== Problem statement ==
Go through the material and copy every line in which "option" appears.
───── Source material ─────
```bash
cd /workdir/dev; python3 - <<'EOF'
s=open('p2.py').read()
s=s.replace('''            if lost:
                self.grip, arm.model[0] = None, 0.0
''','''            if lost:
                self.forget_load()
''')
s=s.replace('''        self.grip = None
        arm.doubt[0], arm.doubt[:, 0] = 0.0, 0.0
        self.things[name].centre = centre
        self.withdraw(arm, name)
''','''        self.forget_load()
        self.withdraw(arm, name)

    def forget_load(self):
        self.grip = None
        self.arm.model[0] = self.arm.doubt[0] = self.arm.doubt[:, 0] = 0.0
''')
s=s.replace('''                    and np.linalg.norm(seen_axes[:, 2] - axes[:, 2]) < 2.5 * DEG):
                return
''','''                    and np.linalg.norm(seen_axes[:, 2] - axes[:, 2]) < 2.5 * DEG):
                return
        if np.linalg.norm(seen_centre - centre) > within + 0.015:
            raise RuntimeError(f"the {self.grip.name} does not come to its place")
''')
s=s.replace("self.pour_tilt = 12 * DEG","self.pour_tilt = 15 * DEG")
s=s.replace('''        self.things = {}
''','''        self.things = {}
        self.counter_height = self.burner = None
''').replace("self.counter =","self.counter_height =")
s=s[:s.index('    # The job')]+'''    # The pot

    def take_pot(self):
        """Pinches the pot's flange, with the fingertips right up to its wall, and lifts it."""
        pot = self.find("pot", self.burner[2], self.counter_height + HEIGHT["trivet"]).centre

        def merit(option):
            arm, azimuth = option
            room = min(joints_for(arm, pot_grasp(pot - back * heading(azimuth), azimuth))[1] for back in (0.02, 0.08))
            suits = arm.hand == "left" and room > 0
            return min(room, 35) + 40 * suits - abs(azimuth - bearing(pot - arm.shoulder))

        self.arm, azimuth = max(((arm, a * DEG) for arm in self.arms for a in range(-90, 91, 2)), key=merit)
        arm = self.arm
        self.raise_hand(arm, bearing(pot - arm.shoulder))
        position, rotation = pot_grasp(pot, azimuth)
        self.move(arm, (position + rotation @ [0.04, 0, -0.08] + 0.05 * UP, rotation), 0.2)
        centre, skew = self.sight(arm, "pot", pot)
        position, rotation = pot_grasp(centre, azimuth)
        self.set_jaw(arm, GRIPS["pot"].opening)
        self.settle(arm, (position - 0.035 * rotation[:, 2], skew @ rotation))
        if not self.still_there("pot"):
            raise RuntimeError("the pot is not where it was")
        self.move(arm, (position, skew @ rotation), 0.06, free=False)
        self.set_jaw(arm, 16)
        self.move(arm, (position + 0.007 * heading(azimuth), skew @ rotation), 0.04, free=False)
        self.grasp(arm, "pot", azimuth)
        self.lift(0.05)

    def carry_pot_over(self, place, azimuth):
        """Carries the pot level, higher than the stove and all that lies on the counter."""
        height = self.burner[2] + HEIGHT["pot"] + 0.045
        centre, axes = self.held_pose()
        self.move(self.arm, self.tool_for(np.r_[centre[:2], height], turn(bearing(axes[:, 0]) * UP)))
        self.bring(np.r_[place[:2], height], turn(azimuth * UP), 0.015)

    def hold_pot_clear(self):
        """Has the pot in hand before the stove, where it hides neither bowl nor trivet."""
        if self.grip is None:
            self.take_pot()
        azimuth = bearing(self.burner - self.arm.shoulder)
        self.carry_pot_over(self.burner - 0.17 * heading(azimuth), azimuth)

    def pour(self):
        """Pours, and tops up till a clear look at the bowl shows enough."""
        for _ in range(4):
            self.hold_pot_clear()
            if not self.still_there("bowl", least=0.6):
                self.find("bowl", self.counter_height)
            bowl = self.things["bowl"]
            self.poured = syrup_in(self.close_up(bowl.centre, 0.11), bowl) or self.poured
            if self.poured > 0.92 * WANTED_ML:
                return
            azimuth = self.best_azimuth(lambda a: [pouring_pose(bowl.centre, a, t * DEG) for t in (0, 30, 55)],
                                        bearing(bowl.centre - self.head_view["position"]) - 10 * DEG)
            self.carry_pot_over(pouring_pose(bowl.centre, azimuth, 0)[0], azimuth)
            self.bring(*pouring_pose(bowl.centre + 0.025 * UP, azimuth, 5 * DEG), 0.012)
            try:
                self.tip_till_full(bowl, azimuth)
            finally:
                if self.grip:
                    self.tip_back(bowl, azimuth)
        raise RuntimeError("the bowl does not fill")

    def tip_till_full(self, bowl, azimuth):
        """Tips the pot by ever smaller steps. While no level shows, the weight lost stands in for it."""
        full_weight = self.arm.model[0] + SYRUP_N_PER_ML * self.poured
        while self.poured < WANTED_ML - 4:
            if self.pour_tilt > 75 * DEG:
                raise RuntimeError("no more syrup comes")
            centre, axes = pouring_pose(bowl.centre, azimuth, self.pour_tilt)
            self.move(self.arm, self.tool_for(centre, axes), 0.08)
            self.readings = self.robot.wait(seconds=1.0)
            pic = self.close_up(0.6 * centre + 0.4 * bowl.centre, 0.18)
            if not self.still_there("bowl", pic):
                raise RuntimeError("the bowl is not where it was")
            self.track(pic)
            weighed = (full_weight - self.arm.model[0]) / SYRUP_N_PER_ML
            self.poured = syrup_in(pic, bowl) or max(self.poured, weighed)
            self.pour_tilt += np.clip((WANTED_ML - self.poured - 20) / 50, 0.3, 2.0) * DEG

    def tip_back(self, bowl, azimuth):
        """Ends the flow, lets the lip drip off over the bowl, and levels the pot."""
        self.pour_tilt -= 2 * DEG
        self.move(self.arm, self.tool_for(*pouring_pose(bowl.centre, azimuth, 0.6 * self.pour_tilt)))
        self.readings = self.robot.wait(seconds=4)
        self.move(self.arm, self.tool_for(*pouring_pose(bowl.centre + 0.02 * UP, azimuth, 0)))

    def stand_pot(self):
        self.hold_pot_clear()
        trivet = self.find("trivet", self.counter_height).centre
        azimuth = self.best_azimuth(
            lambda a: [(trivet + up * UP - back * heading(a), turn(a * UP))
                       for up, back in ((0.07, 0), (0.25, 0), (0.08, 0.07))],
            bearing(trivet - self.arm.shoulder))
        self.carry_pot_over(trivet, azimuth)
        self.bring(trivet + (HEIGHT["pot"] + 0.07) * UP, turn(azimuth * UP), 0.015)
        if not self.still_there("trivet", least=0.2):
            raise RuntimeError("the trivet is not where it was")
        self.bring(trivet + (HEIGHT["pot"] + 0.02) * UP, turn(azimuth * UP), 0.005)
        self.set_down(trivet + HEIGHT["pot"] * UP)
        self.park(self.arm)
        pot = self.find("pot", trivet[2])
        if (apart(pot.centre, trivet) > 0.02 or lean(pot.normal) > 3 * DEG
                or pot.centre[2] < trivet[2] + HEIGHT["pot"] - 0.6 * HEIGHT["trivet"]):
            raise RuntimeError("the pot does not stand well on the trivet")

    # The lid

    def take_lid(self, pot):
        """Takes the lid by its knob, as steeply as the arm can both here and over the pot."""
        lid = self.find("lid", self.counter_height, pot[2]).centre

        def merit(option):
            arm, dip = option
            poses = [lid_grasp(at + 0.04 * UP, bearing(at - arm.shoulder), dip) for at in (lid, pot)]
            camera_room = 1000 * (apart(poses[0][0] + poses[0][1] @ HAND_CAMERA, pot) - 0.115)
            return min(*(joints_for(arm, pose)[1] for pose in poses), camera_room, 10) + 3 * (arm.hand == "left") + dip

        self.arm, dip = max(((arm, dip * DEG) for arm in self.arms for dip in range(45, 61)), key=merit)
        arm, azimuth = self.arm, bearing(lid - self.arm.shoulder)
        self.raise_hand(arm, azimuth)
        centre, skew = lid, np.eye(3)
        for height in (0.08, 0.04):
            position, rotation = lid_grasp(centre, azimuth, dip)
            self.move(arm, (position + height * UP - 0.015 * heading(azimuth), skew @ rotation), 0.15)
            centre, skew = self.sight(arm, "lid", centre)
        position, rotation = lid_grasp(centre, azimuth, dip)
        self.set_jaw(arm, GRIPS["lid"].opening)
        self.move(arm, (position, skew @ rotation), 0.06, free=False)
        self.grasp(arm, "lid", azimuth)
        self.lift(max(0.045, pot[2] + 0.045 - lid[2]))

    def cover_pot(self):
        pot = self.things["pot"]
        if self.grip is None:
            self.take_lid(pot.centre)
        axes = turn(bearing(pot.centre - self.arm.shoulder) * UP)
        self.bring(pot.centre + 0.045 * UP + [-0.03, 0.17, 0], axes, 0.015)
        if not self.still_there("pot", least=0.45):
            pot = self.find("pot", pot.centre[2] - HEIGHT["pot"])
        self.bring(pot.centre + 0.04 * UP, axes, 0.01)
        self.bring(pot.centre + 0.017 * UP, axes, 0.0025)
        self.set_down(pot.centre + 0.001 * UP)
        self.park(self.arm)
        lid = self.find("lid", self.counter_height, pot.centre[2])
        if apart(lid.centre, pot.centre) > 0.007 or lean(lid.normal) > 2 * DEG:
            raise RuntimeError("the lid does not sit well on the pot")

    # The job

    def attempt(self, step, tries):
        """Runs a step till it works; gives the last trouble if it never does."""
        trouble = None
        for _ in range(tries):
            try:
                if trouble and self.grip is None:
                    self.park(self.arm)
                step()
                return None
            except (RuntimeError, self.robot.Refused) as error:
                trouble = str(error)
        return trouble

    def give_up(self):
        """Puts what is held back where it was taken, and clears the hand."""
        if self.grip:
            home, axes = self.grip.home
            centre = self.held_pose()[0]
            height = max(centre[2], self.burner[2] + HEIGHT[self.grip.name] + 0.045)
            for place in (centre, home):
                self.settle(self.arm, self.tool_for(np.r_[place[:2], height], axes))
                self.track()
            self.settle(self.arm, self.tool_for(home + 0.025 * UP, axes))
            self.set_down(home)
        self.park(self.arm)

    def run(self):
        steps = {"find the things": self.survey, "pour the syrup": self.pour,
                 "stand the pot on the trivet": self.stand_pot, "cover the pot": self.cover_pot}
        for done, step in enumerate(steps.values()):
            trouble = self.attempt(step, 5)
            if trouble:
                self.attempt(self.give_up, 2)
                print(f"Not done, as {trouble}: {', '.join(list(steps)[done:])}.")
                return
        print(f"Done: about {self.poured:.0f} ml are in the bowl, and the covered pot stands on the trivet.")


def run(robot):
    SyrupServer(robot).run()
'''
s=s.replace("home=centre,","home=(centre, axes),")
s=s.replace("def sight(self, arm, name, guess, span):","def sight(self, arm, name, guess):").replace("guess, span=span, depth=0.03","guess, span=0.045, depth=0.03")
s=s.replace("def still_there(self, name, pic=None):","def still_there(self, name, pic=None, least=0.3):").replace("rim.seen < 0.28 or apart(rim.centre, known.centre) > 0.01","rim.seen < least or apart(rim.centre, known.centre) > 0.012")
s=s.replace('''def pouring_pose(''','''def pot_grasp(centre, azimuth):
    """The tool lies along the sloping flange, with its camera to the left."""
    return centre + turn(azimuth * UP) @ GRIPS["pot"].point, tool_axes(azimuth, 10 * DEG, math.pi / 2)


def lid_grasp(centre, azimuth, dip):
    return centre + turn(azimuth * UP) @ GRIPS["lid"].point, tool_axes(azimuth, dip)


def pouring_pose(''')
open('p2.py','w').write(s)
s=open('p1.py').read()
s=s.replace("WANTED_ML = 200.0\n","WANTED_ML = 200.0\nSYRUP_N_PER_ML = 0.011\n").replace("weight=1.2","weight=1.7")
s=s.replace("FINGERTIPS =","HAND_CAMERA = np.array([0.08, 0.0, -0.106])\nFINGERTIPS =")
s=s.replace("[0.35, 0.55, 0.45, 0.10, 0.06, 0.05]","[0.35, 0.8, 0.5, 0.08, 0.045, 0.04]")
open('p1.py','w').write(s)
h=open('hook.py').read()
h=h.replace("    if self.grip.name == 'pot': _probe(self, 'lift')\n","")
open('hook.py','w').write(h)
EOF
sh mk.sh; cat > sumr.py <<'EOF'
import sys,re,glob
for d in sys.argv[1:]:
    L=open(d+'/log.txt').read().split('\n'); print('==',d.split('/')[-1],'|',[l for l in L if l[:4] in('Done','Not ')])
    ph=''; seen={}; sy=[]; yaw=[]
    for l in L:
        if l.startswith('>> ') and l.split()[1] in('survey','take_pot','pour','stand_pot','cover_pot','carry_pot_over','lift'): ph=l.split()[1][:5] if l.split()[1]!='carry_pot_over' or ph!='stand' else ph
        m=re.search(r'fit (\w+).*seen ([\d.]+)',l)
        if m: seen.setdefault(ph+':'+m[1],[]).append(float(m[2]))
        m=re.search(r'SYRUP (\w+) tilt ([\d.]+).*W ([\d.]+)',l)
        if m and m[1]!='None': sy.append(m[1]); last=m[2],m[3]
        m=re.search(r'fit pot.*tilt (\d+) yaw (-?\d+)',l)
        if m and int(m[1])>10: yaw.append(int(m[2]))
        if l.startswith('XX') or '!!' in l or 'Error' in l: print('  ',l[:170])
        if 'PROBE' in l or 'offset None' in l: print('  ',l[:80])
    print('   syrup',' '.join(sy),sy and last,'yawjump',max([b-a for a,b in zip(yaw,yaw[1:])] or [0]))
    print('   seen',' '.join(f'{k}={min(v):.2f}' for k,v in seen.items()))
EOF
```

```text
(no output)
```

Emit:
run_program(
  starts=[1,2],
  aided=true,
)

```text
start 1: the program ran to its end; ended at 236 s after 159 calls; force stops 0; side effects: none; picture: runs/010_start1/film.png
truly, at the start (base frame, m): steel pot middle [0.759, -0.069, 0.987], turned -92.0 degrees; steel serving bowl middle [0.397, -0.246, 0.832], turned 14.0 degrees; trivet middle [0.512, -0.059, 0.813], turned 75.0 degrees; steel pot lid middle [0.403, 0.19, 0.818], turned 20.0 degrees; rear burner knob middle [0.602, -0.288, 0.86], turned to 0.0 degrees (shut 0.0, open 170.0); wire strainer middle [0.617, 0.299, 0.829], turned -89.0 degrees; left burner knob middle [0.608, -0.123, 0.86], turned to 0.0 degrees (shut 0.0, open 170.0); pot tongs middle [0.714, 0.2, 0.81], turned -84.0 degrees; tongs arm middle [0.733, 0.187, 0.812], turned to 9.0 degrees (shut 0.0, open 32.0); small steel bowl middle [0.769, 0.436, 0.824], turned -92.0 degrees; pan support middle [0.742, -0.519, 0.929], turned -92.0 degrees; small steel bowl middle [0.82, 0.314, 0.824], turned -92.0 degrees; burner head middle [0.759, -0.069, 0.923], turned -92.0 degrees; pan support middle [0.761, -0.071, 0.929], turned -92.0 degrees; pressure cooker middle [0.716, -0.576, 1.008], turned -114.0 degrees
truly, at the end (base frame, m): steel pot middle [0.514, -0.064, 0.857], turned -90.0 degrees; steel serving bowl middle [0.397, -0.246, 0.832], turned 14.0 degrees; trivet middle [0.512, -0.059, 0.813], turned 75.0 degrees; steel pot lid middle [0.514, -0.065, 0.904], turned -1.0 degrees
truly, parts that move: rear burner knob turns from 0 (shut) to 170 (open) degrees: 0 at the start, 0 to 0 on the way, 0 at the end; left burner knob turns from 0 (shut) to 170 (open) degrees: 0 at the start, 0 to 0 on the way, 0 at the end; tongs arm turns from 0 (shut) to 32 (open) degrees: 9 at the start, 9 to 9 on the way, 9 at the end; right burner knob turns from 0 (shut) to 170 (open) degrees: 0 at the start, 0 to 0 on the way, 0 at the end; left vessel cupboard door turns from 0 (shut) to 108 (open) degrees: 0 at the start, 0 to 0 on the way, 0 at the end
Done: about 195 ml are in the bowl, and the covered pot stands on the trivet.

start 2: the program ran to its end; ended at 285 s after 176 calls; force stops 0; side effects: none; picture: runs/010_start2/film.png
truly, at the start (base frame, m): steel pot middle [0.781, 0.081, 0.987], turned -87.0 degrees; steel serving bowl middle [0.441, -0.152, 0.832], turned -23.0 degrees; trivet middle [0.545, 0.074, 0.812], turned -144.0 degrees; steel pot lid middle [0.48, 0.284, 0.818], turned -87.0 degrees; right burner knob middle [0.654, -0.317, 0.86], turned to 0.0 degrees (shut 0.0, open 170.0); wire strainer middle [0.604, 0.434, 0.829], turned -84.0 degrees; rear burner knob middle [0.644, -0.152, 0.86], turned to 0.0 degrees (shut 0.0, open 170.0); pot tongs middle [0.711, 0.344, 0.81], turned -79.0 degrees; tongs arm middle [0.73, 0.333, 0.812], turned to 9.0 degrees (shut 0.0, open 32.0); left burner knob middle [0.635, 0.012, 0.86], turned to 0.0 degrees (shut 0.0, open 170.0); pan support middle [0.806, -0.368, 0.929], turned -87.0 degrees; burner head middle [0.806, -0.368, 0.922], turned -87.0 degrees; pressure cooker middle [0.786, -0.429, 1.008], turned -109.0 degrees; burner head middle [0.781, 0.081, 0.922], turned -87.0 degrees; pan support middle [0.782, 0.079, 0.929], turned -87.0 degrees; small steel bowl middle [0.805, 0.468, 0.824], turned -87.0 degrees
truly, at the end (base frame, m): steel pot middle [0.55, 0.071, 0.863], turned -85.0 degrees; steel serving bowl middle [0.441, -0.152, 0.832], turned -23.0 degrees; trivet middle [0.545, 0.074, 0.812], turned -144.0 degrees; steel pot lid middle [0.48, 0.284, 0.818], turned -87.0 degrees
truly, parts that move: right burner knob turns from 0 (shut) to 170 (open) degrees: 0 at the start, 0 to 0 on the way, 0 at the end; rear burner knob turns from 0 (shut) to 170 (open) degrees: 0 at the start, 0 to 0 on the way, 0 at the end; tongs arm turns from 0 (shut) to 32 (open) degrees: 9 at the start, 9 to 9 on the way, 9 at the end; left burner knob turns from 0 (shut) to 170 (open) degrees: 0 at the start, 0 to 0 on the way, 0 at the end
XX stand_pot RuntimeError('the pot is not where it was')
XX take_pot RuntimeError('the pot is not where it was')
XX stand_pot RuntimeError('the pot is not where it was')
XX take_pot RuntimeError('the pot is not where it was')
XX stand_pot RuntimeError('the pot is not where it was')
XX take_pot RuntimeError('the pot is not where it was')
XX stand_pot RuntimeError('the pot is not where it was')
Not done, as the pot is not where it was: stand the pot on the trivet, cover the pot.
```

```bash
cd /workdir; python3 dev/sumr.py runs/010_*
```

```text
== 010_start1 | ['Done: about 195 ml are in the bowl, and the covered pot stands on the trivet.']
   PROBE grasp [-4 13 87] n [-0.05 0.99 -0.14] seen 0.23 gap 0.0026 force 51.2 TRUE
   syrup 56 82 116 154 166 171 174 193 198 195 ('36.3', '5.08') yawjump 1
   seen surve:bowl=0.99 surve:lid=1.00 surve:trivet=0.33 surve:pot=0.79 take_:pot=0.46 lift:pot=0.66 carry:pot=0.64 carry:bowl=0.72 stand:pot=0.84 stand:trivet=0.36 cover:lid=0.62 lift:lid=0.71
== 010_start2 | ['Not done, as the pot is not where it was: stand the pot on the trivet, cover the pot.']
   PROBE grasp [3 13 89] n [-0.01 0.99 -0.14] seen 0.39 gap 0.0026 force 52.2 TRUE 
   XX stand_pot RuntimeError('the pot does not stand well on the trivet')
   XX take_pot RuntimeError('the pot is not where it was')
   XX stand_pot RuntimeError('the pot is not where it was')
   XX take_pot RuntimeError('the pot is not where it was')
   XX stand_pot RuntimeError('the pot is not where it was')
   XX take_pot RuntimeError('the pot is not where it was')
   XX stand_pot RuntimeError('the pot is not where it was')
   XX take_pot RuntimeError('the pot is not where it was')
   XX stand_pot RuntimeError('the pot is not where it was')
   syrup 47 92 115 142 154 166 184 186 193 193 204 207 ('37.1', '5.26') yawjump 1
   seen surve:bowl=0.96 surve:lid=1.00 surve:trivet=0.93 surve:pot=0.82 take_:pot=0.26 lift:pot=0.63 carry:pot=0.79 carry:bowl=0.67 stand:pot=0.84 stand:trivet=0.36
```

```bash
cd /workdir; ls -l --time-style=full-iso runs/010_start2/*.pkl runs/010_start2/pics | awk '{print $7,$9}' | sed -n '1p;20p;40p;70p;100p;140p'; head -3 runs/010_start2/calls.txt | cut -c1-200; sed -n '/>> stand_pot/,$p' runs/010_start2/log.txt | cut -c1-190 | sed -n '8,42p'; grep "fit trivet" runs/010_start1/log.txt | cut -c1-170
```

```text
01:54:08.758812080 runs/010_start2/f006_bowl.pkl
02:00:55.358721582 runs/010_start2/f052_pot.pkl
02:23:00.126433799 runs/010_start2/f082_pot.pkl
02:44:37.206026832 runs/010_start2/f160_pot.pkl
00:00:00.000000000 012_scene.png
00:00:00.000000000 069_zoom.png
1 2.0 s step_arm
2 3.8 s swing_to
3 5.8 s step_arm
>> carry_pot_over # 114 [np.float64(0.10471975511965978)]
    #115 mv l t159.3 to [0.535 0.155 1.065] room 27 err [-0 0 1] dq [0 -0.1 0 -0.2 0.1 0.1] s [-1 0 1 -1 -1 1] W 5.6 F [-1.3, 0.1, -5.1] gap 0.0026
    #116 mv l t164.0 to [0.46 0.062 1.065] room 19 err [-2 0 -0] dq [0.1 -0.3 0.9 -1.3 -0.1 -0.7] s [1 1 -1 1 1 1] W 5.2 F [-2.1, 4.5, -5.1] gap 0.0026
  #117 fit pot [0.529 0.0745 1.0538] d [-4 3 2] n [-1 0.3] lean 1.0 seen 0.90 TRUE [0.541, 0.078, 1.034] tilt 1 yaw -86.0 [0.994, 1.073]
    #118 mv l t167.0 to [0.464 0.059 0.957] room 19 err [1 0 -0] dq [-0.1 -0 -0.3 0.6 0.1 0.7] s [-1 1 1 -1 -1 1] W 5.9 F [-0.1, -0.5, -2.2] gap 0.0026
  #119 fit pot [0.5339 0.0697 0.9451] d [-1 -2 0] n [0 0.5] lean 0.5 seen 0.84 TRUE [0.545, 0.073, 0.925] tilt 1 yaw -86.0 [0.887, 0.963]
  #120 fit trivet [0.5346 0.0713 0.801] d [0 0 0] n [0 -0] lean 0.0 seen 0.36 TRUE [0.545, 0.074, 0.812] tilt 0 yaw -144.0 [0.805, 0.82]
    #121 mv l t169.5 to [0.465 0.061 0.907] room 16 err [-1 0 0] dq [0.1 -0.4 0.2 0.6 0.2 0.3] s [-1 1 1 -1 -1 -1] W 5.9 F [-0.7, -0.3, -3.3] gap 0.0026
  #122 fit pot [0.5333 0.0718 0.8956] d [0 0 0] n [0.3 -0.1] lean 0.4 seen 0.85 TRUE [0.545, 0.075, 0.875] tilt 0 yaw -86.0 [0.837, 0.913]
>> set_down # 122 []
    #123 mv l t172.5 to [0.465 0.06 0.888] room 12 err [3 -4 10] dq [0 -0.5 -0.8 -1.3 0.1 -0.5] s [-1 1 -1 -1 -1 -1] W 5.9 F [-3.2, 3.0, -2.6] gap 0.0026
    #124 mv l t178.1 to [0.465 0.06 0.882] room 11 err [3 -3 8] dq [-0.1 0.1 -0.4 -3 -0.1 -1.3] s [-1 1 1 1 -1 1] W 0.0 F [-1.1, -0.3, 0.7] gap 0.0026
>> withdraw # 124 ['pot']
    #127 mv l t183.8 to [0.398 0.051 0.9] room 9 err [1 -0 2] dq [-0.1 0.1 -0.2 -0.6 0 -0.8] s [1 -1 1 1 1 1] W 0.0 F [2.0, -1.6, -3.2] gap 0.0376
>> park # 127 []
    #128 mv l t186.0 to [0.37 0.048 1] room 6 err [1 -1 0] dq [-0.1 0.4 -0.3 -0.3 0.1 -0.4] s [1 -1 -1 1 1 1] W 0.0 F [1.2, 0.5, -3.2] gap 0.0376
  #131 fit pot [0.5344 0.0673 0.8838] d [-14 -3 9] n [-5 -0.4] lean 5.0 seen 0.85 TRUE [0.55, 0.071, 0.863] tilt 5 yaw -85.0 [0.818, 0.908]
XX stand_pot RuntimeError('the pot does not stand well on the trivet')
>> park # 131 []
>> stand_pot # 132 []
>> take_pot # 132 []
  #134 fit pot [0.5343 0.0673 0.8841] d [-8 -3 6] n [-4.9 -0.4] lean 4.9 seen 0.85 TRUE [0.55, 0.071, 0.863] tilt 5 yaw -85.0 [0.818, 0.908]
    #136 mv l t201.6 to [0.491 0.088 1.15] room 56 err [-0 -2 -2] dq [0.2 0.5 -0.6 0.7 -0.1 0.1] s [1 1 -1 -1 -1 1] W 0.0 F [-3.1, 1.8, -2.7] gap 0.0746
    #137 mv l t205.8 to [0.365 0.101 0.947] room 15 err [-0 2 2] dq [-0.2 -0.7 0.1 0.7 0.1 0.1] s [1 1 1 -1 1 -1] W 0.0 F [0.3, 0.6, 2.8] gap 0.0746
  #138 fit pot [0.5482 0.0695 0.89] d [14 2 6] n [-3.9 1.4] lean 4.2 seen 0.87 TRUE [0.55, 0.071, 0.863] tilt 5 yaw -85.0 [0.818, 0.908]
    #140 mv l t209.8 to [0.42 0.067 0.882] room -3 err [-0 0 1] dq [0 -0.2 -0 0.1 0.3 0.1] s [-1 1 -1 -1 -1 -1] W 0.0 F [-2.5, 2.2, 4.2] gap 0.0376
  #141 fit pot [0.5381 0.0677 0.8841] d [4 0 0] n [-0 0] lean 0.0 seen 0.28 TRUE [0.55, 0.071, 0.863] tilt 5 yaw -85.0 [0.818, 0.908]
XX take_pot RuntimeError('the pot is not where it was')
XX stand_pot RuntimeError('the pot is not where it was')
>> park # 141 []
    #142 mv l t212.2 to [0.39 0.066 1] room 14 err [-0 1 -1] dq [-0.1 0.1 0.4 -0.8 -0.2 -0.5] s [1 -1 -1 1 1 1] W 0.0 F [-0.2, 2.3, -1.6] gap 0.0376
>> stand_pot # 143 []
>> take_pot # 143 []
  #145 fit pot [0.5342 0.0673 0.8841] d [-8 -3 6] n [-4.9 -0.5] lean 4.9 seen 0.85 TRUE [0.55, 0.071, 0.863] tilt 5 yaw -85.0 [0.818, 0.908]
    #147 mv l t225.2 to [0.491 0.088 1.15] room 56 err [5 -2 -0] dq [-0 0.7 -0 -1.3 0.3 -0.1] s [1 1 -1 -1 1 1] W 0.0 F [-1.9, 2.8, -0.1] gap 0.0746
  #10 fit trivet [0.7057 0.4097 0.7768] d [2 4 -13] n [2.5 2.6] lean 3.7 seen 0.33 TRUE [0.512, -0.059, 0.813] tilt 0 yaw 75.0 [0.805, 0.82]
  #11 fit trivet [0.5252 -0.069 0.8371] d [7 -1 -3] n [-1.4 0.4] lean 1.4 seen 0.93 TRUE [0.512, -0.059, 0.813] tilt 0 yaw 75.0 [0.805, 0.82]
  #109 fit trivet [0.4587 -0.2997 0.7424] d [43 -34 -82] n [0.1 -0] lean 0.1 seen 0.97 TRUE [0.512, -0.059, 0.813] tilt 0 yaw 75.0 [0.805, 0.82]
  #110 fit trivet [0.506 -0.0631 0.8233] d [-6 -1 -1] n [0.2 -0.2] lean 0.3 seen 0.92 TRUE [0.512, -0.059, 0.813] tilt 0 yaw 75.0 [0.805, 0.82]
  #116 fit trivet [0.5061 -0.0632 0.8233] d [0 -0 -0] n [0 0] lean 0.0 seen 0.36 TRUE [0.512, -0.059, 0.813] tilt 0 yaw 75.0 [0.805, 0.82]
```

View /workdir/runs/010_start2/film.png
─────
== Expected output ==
        def merit(option):
            arm, azimuth = option
        def merit(option):
            arm, dip = option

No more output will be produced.